EAST RUTHERFORD, N.J. – If the Super Bowl comes down a last-second field goal, might as well head for the fridge. If your team has the ball, the question is not whether it’s going to be good – it will – but whether to pop the cork on that bottle of champagne you’ve been saving for some big occasion.
NFL kickers had their best season by several important measures, and the two on call Sunday – Seattle’s Steven Hauschka and Denver’s Matt Prater – finished ranked Nos. 1 and 2.
Including the playoffs, Hauschka was 39 of 41 (95.1 percent; the NFL average was 86.5), including 3 of 3 from 50 yards and beyond (NFL average: 66.9). Hauschka’s longest was 53.
Prater was 30 of 32 (93.8 percent), and 7 of 8 from 50-plus. But that last number might be even more impressive, considering his range. Just this past December, in frigid, icy conditions at home against Tennessee, Prater set the league record for the longest field goal: 64 yards.
With these two, any ball snapped from an opponent’s 35-yard-line on in is a strong candidate to squeeze through the uprights. The longest field goal at MetLife this season was 57 yards, by Green Bay’s Mason Crosby, but it came on an unseasonably warm day in November.
Still, as desperate measures go, even a kick from the midfield stripe – and perhaps even two steps beyond, roughly 70 yards – is not out of the question.
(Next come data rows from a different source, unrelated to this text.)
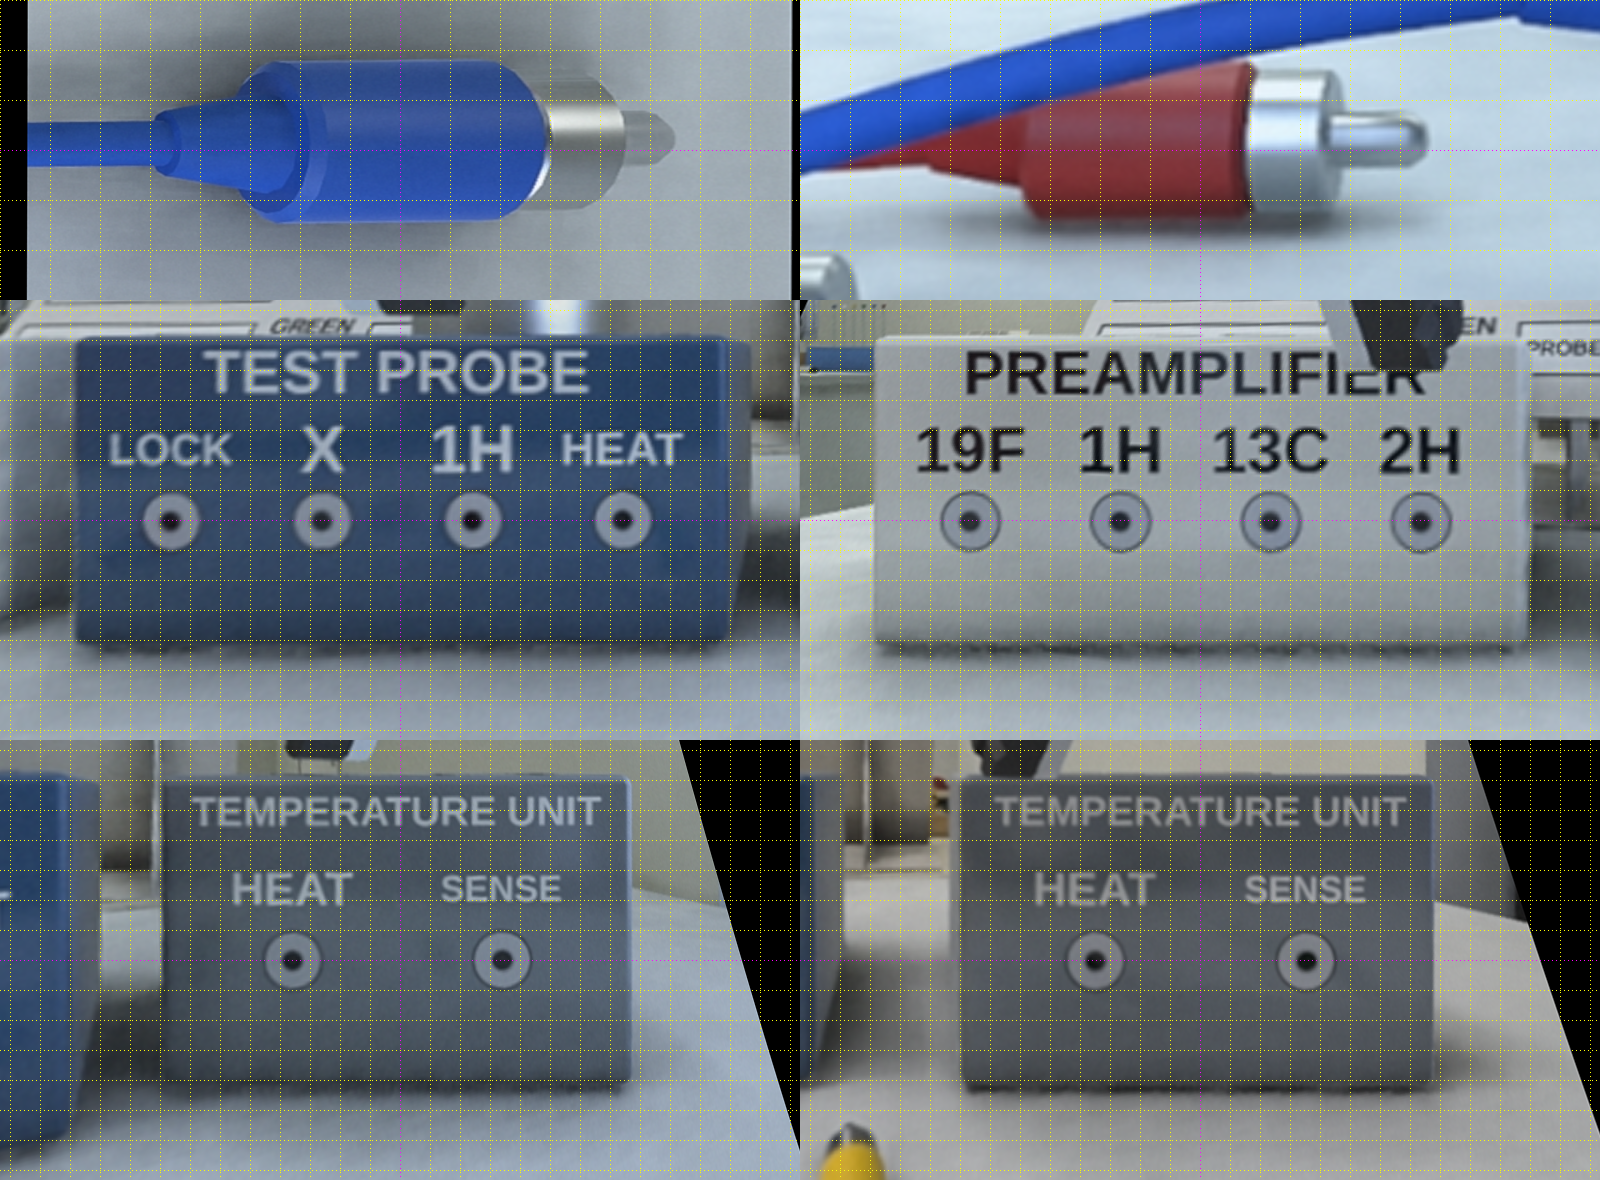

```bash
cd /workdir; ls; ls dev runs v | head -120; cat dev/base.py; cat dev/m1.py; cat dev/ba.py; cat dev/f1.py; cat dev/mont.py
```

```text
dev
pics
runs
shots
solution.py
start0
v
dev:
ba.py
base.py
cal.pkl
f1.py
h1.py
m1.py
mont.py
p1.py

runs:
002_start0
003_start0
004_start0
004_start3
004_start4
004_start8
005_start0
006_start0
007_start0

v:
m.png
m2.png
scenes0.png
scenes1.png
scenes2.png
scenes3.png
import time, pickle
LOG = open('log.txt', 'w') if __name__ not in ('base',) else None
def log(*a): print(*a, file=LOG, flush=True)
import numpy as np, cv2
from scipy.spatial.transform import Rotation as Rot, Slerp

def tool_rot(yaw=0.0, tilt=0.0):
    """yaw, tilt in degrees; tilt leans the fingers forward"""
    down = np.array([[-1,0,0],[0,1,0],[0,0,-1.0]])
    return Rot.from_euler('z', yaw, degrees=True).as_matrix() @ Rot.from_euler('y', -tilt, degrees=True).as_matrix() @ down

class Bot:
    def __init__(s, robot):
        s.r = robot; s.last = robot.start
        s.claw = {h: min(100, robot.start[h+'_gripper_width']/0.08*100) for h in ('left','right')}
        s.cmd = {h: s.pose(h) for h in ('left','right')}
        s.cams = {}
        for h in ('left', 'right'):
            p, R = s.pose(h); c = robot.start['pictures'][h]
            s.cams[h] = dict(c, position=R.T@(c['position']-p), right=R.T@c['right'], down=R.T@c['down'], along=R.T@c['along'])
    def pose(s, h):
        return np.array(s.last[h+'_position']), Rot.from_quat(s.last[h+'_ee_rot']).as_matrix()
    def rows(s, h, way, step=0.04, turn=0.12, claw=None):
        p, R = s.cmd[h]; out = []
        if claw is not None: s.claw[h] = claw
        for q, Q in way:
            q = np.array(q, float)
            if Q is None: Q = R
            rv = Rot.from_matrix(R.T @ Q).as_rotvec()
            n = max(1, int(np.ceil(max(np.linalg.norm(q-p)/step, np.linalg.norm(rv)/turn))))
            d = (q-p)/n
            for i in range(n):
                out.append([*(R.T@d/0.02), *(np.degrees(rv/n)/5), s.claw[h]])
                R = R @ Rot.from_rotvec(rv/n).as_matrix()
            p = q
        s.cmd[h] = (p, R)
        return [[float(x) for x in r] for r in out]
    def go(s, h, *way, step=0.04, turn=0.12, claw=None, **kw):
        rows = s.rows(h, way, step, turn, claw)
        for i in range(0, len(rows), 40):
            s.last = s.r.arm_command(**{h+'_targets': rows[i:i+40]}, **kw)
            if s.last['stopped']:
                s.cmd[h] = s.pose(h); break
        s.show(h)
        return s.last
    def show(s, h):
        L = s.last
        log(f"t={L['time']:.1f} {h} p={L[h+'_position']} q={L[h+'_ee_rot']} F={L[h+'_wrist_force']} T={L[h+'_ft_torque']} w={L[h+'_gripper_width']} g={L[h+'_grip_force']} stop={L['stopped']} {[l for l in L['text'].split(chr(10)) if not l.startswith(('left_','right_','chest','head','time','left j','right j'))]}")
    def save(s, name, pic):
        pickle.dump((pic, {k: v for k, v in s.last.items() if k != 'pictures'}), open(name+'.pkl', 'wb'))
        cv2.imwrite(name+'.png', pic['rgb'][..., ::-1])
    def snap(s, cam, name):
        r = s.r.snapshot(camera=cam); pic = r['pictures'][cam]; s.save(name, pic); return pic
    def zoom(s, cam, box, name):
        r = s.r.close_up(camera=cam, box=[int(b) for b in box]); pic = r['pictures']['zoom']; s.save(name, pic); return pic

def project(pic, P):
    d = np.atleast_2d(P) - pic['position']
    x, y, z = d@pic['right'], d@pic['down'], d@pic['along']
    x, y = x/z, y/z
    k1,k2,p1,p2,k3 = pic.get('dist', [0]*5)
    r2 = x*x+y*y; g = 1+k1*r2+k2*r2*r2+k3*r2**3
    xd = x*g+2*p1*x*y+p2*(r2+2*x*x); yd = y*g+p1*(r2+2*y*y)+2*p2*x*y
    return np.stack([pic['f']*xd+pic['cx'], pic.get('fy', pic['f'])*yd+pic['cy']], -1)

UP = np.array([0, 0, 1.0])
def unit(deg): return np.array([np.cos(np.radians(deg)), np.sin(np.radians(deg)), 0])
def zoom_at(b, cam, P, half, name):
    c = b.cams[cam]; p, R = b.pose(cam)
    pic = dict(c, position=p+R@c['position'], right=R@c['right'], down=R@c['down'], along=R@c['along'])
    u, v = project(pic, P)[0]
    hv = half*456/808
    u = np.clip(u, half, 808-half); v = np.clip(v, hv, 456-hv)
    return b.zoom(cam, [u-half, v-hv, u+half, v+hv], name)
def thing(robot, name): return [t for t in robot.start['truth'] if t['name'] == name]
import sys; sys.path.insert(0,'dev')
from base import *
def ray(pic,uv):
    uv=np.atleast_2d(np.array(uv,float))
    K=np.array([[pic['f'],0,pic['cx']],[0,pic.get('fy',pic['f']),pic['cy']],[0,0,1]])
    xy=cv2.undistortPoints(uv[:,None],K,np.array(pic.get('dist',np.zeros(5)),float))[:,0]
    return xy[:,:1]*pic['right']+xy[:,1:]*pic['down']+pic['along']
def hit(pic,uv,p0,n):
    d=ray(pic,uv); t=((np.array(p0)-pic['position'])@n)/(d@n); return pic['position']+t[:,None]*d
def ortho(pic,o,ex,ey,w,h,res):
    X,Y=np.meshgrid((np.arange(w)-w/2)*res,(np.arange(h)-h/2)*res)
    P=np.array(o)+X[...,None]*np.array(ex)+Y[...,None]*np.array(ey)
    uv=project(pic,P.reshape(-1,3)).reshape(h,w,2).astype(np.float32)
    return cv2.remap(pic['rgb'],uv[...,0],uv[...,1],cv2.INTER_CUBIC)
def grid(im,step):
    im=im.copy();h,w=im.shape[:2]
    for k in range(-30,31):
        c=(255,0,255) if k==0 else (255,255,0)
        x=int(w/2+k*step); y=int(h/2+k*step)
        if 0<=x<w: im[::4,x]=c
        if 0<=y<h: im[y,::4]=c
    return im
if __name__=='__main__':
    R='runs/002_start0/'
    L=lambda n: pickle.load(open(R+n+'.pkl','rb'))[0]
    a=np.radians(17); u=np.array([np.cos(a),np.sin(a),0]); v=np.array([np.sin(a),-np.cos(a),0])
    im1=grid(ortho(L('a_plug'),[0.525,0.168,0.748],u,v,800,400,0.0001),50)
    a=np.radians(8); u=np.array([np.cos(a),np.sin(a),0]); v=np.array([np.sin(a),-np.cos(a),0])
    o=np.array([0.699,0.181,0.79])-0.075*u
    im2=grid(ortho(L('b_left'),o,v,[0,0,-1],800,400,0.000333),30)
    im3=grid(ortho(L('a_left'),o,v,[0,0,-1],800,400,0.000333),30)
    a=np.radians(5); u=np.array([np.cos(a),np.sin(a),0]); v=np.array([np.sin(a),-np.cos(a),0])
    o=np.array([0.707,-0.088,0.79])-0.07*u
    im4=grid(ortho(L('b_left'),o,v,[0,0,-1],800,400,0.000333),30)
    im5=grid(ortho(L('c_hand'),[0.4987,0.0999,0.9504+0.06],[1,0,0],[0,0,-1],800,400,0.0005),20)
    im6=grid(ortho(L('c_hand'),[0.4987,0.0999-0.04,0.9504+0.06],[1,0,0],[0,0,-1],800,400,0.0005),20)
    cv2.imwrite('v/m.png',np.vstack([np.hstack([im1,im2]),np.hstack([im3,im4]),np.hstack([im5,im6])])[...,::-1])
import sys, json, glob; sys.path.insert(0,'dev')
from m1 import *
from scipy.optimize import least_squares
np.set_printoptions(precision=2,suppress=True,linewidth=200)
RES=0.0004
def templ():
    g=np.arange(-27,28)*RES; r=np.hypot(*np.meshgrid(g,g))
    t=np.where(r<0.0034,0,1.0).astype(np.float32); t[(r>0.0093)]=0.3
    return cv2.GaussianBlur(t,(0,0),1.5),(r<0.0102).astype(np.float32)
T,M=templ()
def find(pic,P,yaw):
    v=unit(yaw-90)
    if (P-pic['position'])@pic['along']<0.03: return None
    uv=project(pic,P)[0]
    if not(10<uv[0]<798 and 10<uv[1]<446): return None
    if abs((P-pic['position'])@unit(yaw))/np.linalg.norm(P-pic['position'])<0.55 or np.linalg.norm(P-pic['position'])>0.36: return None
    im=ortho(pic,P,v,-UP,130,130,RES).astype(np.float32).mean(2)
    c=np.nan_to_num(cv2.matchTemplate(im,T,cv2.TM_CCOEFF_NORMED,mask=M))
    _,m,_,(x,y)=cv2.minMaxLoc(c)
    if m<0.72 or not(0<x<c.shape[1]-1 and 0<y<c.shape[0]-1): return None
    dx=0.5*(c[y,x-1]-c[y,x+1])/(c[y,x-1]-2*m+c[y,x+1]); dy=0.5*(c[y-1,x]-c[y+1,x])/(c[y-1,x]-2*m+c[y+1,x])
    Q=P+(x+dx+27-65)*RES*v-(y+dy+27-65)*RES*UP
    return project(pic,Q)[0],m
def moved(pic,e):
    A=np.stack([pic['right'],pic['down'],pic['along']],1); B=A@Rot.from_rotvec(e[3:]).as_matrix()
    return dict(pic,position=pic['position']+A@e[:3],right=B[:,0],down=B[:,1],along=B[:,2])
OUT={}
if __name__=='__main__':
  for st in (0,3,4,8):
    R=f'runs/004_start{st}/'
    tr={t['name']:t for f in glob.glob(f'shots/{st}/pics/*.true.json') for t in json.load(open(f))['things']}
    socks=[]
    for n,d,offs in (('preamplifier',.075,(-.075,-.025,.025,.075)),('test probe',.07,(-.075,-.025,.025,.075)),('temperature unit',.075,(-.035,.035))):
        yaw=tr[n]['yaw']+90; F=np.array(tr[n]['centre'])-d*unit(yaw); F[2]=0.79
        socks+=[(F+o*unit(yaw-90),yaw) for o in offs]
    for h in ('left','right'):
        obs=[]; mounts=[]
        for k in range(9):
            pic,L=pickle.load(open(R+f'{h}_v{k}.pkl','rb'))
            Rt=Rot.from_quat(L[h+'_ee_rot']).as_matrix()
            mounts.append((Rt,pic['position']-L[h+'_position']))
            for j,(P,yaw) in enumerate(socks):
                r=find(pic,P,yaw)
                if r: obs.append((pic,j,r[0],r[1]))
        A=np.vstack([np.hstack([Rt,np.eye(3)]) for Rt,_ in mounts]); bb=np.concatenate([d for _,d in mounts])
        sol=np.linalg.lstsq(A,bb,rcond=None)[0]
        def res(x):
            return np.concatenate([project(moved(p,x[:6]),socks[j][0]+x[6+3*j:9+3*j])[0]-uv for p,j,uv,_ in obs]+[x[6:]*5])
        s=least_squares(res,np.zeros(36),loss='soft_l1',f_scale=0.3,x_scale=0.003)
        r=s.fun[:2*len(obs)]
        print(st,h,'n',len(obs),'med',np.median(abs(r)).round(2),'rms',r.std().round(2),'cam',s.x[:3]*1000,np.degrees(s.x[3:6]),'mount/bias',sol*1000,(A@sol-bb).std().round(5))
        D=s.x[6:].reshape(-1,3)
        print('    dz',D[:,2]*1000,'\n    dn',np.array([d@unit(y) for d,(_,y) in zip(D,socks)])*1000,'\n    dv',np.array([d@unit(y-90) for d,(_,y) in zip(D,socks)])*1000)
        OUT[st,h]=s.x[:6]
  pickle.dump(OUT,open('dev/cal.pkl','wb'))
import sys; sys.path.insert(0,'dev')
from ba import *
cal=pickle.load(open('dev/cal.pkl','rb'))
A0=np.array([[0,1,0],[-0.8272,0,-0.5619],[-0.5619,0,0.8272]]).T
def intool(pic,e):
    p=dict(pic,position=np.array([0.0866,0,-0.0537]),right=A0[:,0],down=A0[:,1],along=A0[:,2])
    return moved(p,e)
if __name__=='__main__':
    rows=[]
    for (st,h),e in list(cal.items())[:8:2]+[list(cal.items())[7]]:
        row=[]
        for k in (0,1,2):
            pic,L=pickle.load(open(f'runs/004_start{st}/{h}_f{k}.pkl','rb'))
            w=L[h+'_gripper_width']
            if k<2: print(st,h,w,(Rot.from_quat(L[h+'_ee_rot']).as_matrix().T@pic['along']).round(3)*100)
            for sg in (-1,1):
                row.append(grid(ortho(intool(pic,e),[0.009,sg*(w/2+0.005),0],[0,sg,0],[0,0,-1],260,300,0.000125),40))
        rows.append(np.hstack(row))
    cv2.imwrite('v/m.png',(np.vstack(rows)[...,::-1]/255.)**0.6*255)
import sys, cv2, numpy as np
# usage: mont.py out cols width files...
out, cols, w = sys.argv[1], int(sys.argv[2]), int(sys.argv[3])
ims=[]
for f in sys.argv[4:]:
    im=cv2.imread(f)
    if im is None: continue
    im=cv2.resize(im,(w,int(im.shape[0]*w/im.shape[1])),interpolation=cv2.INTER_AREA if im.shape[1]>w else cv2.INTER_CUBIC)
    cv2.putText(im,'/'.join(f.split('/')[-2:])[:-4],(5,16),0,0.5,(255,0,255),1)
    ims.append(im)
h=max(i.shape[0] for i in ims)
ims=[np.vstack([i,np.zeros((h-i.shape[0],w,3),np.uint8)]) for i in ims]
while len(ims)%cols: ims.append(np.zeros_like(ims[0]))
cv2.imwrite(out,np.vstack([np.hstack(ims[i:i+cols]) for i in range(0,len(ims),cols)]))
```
The profession’s unofficial motto is: “Everybody wants your job during the week. But nobody wants it on Sunday.”
Like Prater and nearly every other NFL kicker, Hauschka went undrafted out of college and Denver was the fifth of the six teams for which he’s kicked – a stint in Detroit lasted all of 18 days – in his six seasons in the league. He wound up in an emergency relief role with the Broncos in December 2010, when Prater pulled a groin muscle. The two became fast friends, even as they battled for the starter’s job at training camp the following fall.
Not coincidentally, the two ran into each other again on Wednesday at MetLife Stadium. Hauschka had just finished practice as Prater was coming in. Their respective scouting reports revealed a lot about how they view their craft.
“I’m not one to try and overanalyze,” Prater said. “It was nice. The conditions were pretty good and the ball was flying pretty good.”
Hauschka, on the other hand, described his brief kicking session this way: “Pretty typical winds, kind of go from Denver’s sideline to our sideline. Wind usually comes from the west, then bounces off that side of the stadium and then blows toward our sideline. … I’ve looked at it on film, I’ve kicked there a couple times, and it’s always been doing that.”
If a last-gasp kick scenario comes into play, both Hauschka and Prater will be prepared for it, but in different ways.
“I first thought about it back in April,” Hauschka said. “We sat down as a team back then and each player wrote down his goals. One of my goals was to kick the game-winning field goal in the Super Bowl.”
When asked whether he dreamed about that same kick, Prater was nonchalant.
“No,” he laughed. “To be honest, when I was younger, I didn’t even want to be a kicker. I wanted to play baseball.”